Women and divorce lawyers knowing the existence of this loophole in the Family Law system use the Domestic Violence Act in a cynical manner to obtain Use & Possession of the residence and custody of the children. The loophole is so uni-directional in nature, that is the Act is primarily directed at men as to insure a virtual bulletproof position in civil litigation. False accusations by women are literally never prosecuted and therefore have become the vehicle of choice to gain an upper hand in contested divorce and custody cases. (Exhibit I). In fact, the legal profession in Maryland has come to the point of excusing all perjury by women in particular by saying they expect everyone to lie in a civil case and therefore since everyone lies, women are to be given the benefit of the doubt over that of men. If everyone lies, then following the principle of equal treatment under the law, no one should be given the benefit of the doubt.

Bail Bond System

Another evolving practice is the mis-use of the bail bond system to deprive men of the ability to retain a lawyer and remove men from their homes after hours. The Maryland guidelines for bond issuance is consistently disregarded by Court Commissioners in some cases forcing men to plead guilty in order to obtain freedom from incarceration. The Court Commissioners will set disproportionately high bail and force the accused to obtain a non-refundable 10% bond from a bondsman. Bail in some cases have been set up to $250,000. In some cases, men have been forced to stay awake for 30 hours before being released on bond. Particularly troublesome is the practice of charging men under the criminal statute, forcing them to post bond, i.e. 10% non-refundable bond, dropping the criminal charge and then charging them under the Domestic Violence Act where the likelihood of obtaining a conviction is higher. "Under Maryland's pretrial release rules, the overwhelming majority of these detainees should have been offered less onerous alternatives and been released without bondsmen." (Exhibit J)

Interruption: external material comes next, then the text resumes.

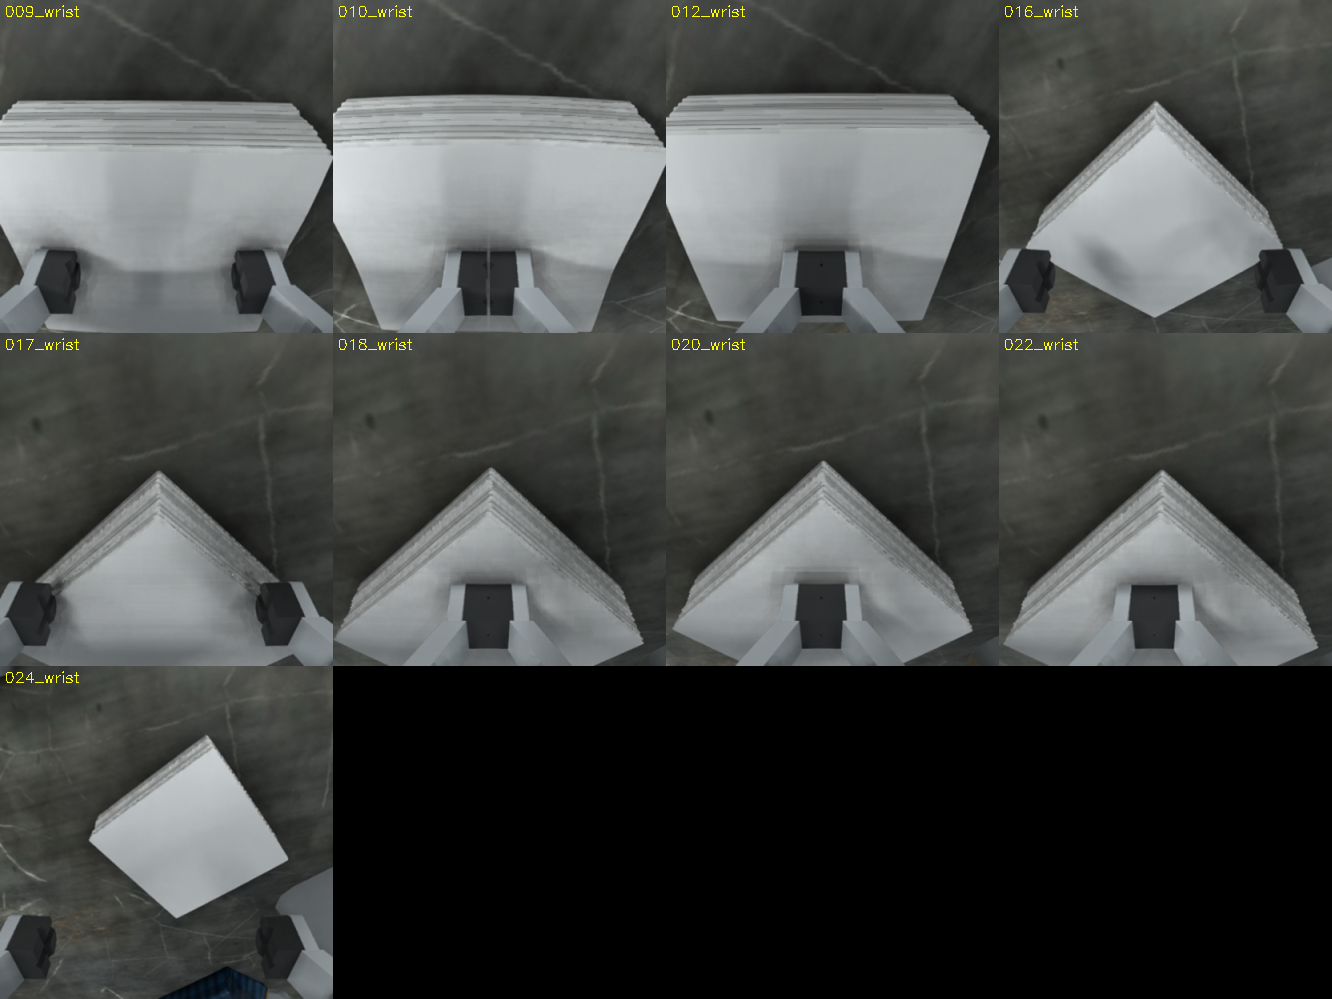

Recent changes in the law also allows District Commissioners to imprison those accused of Domestic Violence and deny them access to legal counsel in all Maryland counties except in Montgomery County. Reports of coerced confessions to gain freedom are now becoming common.

 

Judicial Disabilities Commission

Intimidation and coercion of Judge Durke Thompson of the Montgomery County Circuit Court. Lawyers belonging to the local chapter of the National Organization for Women (NOW) filed a frivolous complaint before the Maryland Judicial Disabilities Commission claiming the Judge was not being sensitive to women’s issues. The Commission dismissed the complaint. The dispute stemmed in part that Judge Thompson considered an accuser (woman) might have a motive in bringing false accusations for the purpose of revenge, hatred or monetary gain in making rape and domestic abuse charges. His crime according to the local chapter of NOW was that he denied (16 out 131) 12% of protective orders in the period of 6 years. While all the other circuit judges in Montgomery County combined only denied one request in 121 cases. It was clear that the charges against Judge Thompson were politically motivated. What can we say of prosecutors who I contend inappropriately use their office to further their personal and political agendas? State's Attorney Doug Gansler was supported by NOW in his election of 1998 and 2002 and he returned the favor to NOW for that support by repeatedly publicly speaking against the judge. The State’s Attorney also was instrumental in creating a specialized court hearing only domestic violence cases.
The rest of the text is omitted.